Вот и весь мой доклад перед лицом товарищей. Ну что ж. Меня не накормили, потому что нечем. Сами они не ели несколько дней или даже больше.
Старший по званию расспросил подробно, какими направлениями я шел, где в последний раз видел живых людей.
Я про хутор не открыл ничего. Только про дрезину и железный путь — махнул в неопределенном направлении.
В заключение попросил:
— Я один дальше не проживу. Хоть без еды, а берите с собой, будь ласка. Христом богом молю, — так Гриша всегда добавлял, когда что-то клянчил или у своего батька, или у кого-нибудь вообще по разным поводам.

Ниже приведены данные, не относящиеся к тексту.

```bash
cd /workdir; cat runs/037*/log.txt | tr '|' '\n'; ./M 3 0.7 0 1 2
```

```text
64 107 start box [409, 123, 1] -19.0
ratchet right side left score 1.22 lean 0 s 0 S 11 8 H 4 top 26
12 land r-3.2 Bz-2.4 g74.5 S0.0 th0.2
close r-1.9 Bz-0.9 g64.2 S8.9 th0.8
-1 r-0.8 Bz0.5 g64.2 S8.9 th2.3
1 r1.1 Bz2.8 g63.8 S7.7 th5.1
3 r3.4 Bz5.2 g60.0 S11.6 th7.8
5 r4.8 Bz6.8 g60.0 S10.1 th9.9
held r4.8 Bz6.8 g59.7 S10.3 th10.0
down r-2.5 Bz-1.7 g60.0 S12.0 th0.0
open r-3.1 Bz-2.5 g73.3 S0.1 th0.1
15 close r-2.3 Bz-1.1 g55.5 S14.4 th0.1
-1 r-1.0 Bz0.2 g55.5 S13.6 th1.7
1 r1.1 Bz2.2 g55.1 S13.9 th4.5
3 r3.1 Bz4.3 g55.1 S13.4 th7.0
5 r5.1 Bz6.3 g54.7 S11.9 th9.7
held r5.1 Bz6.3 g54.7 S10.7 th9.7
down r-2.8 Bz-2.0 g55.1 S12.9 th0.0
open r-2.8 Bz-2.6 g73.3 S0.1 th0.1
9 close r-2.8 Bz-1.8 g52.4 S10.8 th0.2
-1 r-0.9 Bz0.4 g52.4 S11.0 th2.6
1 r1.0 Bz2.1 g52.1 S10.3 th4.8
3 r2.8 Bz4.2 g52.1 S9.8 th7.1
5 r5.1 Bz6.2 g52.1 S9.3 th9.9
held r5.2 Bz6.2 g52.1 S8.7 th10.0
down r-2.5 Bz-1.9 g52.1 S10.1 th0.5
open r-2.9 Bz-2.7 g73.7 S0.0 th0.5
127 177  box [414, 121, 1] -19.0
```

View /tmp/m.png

И вот они вдвоем смотрят на меня и при мне ж совещаются.
Командир говорит:
— Мы идем по своим военным делам. Тебе с нами нельзя. Мы можем каждую секунду встрять в бой. У нас патронов мало, мы постоянно жизнью рискуем. Но с другой стороны — мы тебя бросить тоже права не имеем. Я тебе все словами говорю, чтобы ты понял. Тебе сколько лет?
— Тринадцать.
— А я думал, лет десять. — Младший лейтенант поправил полевую сумку и посмотрел на своего товарища, — ну что, раз такое дело, то значит, ты не такой уже и ребенок. Сам как думаешь? Ребенок или нет?
— Не.
Я постарался сказать твердо, но предательски заплакал. Упал на землю без сил и без мыслей на свой счет — что дальше будет, бросят меня или возьмут с собой, мне без разницы. Лишь бы лежать на мягкой мокрой земле, на сосновых иголках, и плакать, и плакать. Между прочим, в первый раз за долгий путь одиноких испытаний.
Военные стояли надо мной в молчании. Никто меня по голове не погладил. Ждали.

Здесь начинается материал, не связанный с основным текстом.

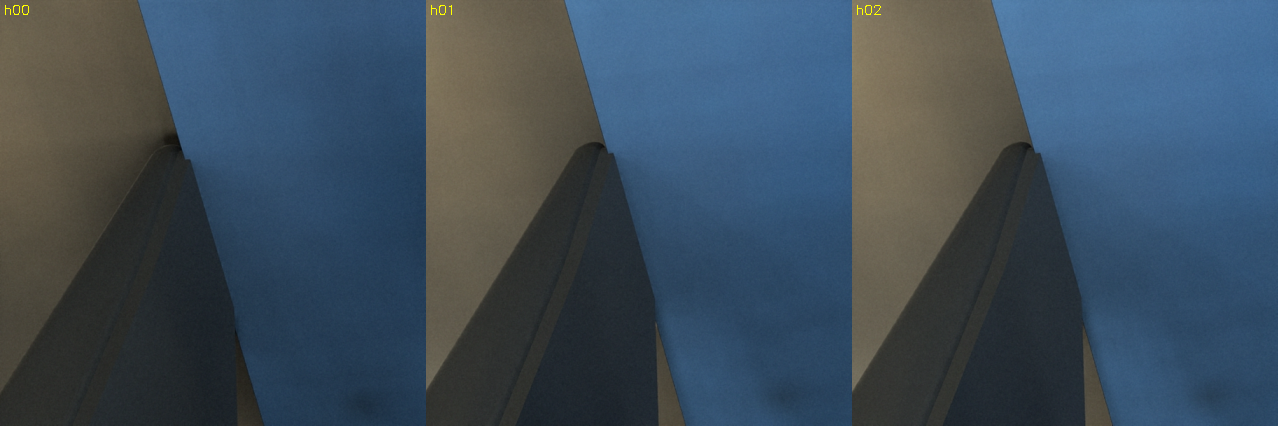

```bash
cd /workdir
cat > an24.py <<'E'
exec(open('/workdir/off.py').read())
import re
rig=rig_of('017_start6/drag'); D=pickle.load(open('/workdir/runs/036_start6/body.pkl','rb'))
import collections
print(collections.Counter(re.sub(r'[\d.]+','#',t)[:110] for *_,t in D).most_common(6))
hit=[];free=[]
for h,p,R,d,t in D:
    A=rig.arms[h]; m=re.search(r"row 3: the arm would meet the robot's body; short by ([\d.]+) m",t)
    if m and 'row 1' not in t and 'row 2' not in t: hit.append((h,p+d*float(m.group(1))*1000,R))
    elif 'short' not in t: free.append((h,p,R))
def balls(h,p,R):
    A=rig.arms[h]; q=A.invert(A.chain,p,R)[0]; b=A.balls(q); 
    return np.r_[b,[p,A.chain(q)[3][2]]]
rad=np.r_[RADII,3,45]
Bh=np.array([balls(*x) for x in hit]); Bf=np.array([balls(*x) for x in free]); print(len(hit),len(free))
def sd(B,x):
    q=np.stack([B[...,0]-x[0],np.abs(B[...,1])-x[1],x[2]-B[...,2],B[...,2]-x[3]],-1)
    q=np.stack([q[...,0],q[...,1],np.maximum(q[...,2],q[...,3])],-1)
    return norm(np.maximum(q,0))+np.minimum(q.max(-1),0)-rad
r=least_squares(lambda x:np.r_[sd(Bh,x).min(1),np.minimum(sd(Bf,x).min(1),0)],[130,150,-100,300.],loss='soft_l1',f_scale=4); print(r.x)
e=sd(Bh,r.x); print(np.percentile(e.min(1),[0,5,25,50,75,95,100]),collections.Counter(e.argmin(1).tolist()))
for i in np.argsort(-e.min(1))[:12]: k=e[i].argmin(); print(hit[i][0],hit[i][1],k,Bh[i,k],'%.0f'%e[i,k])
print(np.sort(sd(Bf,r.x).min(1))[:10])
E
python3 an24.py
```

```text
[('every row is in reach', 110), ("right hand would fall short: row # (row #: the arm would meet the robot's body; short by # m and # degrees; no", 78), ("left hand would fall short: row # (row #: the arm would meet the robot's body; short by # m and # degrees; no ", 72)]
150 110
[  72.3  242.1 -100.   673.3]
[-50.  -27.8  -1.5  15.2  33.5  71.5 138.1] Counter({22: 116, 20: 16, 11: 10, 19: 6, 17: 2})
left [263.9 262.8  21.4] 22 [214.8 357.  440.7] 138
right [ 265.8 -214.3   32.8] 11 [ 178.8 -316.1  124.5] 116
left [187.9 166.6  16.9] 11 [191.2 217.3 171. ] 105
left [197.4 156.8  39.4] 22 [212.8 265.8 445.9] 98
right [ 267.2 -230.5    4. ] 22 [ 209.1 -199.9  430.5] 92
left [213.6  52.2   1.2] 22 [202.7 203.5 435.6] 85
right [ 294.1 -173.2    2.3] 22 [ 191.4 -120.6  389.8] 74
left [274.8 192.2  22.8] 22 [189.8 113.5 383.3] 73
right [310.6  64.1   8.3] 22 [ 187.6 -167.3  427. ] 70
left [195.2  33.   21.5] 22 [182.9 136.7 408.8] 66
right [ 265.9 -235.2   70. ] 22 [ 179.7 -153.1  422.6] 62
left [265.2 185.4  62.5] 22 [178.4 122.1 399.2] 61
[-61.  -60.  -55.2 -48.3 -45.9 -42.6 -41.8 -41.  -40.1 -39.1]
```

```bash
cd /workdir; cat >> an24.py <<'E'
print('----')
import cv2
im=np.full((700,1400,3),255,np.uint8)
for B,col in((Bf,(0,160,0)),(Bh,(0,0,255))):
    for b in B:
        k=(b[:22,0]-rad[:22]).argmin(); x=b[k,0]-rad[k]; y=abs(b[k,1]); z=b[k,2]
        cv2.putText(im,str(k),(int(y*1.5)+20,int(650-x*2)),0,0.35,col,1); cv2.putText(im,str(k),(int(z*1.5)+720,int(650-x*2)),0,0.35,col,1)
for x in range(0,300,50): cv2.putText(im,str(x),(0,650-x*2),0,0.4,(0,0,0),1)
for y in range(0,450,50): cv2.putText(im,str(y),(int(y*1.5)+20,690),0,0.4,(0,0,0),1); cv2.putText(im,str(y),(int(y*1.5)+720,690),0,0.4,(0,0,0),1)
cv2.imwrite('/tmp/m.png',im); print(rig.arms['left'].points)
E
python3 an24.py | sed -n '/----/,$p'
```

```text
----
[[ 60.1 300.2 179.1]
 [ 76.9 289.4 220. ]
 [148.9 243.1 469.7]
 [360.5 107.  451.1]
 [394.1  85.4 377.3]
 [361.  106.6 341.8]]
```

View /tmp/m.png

Я перестал и поднял лицо вверх. И увидел, что военные руками вытирают безмолвные слезы со своих лиц.
Я им сказал:
— Я Василь Зайченко с Остра. Возьмите меня с собой. Потом, если я вам надоем, убьете. У вас винтовки, у вас пули. Только не бросайте.
Военные взяли меня с собой. И мы пошли. Командир впереди, я за ним, солдат за мной.
Все в один голос молчали. Экономили силы, какие оставались. Я не спрашивал — куда идем.
Только раз заикнулся. И то не по поводу направления, а чтоб показать свое развитие:
— Если надо в разведку — вы меня пошлите. Я по-немецкому понимаю.
Они переглянулись, но оставили без внимания.
Шли долго. В основном — в темноте. Большие села обходили.
Ели, что находили. Ко всему, не было огня, так что и картошку, и буряк грызли сырыми, отчего потом происходили инциденты. Но ничего.
Черноватый солдат плохо говорил по-русски, а старший по званию — чисто. Акал. Меня не расспрашивали. Хоть я не раз порывался изложить приготовленную историю.
Обращались друг к другу: «товарищ красноармеец», «товарищ младший лейтенант». Ко мне: «мальчик». Но это в крайнем случае. А в не крайнем — молчание.
Неопытность со всех сторон. Взять хоть бы огонь. Как-то ж можно было исхитриться. Взрослые ж люди. Нет. К тому же некурящие. А курильщики б не выдержали. Хоть с неба, а огня достали б.
Наконец, поели по-людски. И картошку, и яйца, и даже хлеб с корочкой — толстой, коричневой. Это было в последний раз за войну, чтоб с корочкой, притом коричневой. Потом была корка только черная, и не корка, а сухая грязюка. Мешали муку с черт знает чем. Для размера.
Мы ели на хуторе. Оказалось, что сделали круг относительно моего маршрута. Пришли поблизости к Остру. Недалеко от Ляховичей.
Нас кормил старик Опанас.
Особо спросил меня, кто я такой. Я ответил, что Зайченко. Только про Остёр не заикнулся. Зайченко и Зайченко. Отстал от эвакуации.
Дед кивнул в сторону чернявого солдата:
— А той хто? Чорный та носатый? Тоже з эвакуации? — с иронией на свой манер.